Iroquois readers in Niskayuna raise money for Double H

Iroquois readers in Niskayuna raise money for Double H
Charlotte Barberich, 11, a sixth-grader at Iroquois Middle School, reads one of her favorite books
Photographer: Jeff Wilkin/Gazette Reporter

NISKAYUNA - Ethan Heck had an appetite for a good story — and silence — last Friday night.

Starved for words, Heck chose the teen favorite "The Hunger Games." For the quiet space, Heck spent a couple of hours in the cafeteria at Iroquois Middle School. 

The 13-year-old Iroquois eighth-grader had company. Seventy-seven other Iroquois students participated in the school's 12th annual "Read-a-thon," and brought books, comfy chairs, sleeping bags, blankets and pajamas for a night of silent reading and a little bit of socializing.

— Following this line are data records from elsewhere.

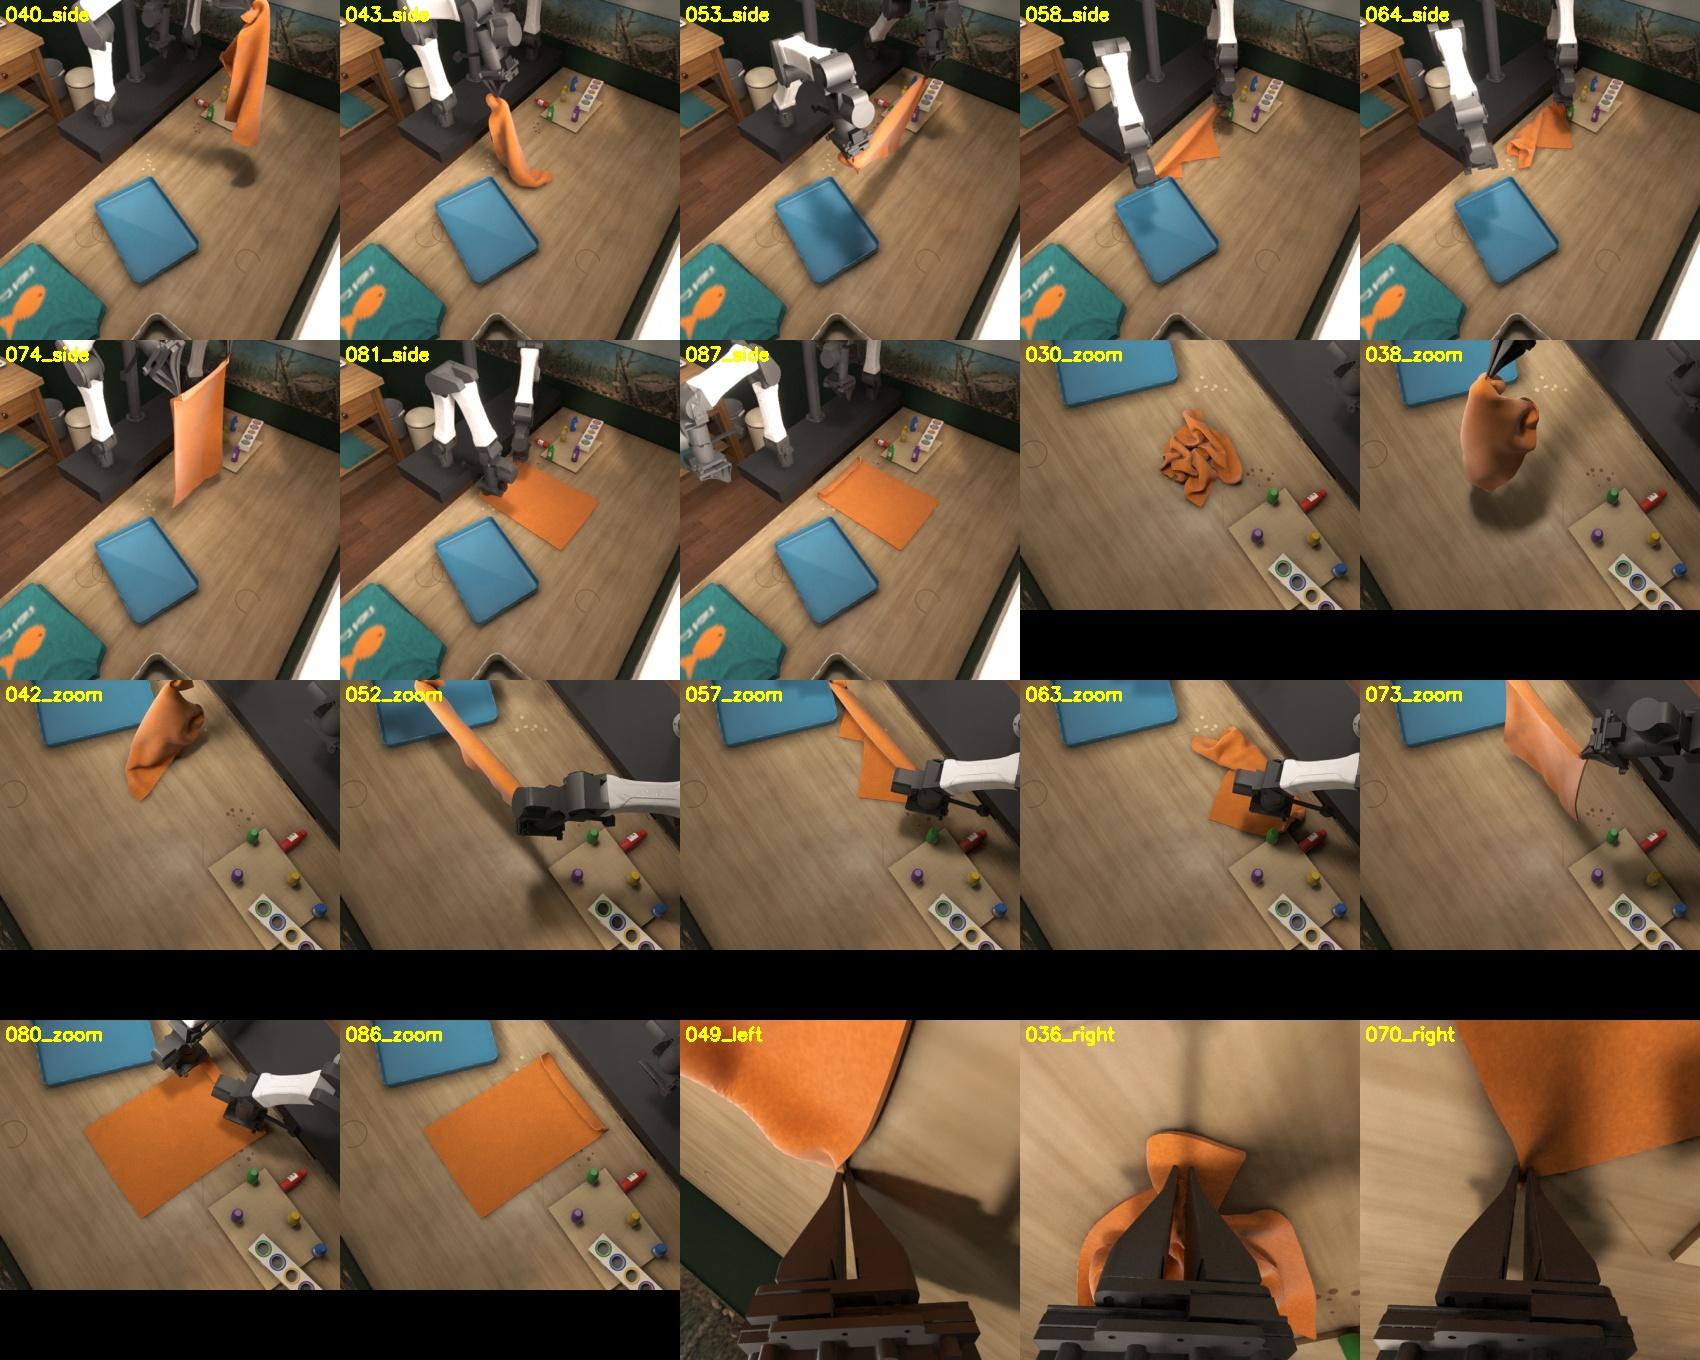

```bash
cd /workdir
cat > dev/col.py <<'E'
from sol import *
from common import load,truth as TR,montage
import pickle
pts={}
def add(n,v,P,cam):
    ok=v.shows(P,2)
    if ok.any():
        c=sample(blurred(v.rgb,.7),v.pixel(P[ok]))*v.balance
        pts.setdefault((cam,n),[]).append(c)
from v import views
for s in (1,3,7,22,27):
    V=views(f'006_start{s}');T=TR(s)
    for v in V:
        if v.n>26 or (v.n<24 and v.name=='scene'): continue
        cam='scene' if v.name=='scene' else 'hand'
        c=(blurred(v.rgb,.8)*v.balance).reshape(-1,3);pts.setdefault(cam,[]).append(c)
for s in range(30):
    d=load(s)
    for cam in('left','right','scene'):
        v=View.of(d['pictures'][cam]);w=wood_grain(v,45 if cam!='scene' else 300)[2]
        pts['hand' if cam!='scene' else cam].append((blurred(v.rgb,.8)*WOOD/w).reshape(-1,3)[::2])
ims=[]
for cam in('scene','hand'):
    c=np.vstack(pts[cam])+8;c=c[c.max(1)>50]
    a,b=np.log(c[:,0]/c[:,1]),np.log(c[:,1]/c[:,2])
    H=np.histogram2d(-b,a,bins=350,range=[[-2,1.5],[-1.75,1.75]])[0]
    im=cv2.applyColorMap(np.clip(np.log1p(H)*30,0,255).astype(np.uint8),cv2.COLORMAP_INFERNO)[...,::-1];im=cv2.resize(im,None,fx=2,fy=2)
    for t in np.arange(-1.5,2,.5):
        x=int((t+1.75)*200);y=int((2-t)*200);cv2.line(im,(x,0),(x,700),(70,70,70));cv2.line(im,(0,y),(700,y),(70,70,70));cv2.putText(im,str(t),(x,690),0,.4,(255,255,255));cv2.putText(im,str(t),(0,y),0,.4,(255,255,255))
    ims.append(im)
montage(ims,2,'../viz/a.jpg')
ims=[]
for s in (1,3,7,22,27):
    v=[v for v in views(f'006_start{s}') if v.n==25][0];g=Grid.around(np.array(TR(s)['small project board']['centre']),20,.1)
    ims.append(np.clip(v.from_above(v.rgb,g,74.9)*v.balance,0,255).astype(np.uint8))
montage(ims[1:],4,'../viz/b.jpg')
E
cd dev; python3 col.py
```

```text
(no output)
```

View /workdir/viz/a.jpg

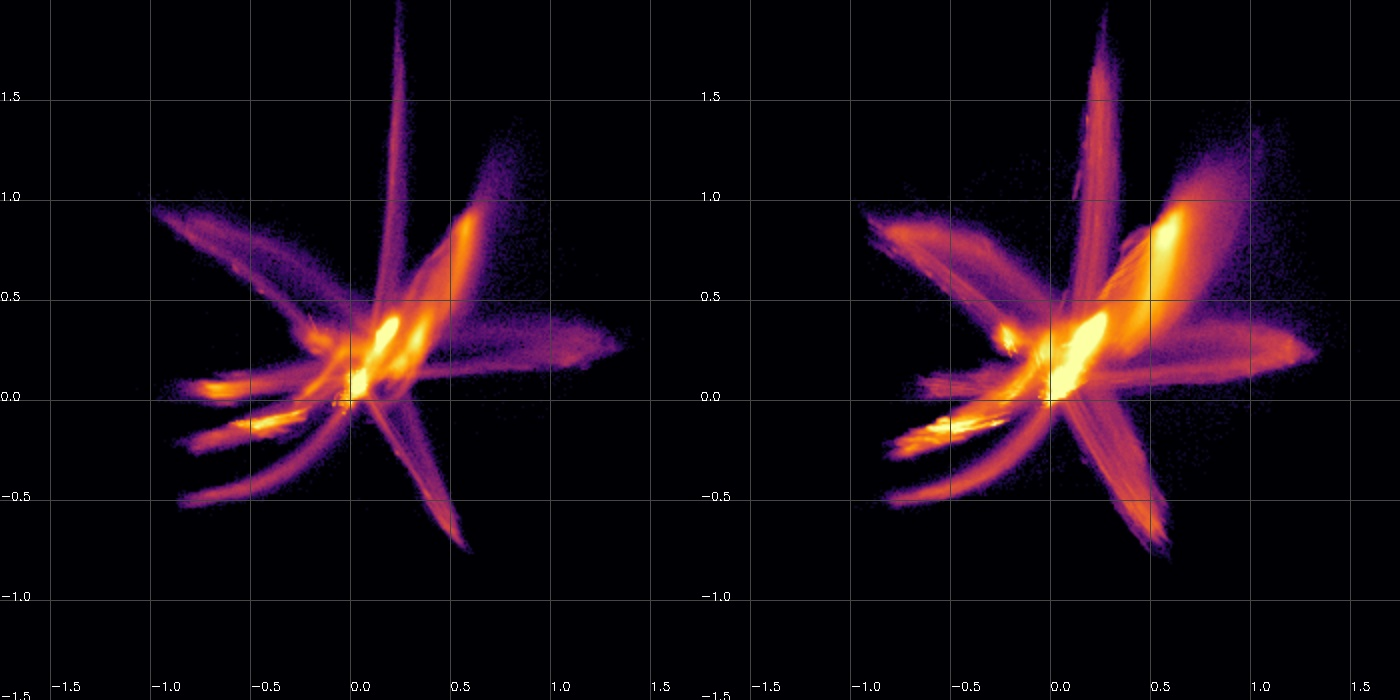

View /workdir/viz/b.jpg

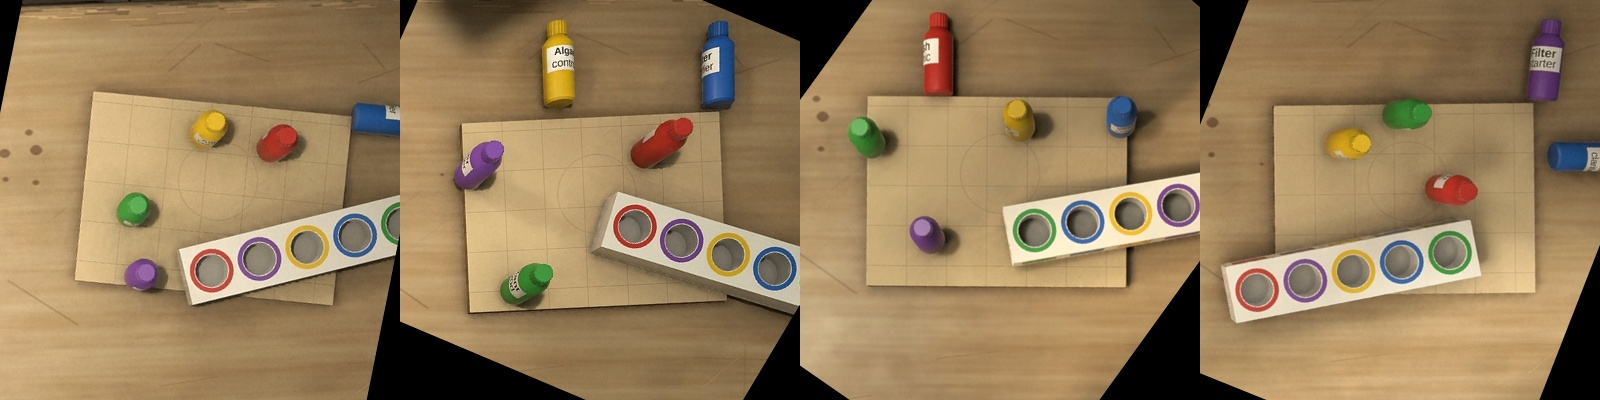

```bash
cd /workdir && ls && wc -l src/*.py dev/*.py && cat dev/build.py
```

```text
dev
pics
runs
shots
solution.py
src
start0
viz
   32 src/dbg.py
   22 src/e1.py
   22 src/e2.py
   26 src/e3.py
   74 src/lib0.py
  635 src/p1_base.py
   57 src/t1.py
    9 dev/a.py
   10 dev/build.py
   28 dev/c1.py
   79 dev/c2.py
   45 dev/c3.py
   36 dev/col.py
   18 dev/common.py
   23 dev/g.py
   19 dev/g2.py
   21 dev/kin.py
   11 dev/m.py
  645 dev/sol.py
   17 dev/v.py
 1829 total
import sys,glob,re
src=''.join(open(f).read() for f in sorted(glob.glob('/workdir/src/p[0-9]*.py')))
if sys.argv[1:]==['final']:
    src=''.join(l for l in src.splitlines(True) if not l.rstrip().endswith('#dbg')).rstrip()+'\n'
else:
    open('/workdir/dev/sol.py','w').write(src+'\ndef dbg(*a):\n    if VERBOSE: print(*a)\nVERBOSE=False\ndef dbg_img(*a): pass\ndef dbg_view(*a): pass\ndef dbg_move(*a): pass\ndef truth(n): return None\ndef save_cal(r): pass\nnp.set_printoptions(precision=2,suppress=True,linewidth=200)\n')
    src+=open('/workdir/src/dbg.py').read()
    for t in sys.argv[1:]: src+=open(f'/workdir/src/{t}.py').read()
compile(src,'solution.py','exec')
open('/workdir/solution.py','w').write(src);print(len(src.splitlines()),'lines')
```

They also brought dollars and coins.

"The main goal is to raise money that's donated to the Double H Ranch (Lake Luzerne) so kids can go to camp," said Iroquois reading instructor Lynn Connors, who organized the night out with fellow reading teacher Michelle Bonczkowski. "It's any donation they want to bring in, they can ask family and friends. They're not supposed to go door-to-door. Niskayuna doesn't fund raise like that."

Word lovers delivered the goods. The kids raised $3,600; more than $50,000 has been raised during the past 12 "Read-a-thons."

Images: Reading for Double H Ranch in Niskayuna, Jan. 10, 2019

The kids read for a total of 100 minutes during an evening that offered a couple breaks to socialize and grab some snacks. There was no fooling around in the cafeteria; kids snuggled up in blankets and stuffed chairs and turned their pages.

"You can hear a pin drop in here," Bonczkowski said. "It's how they want to spend their Friday night."

Kids chose their subjects — fantasy, science fiction, comic books, teen adventures. Bonczkowski said reading anything always pays off for young people.

"It helps expand their vocabularies, their comprehension skills, fluency and confidence," she said.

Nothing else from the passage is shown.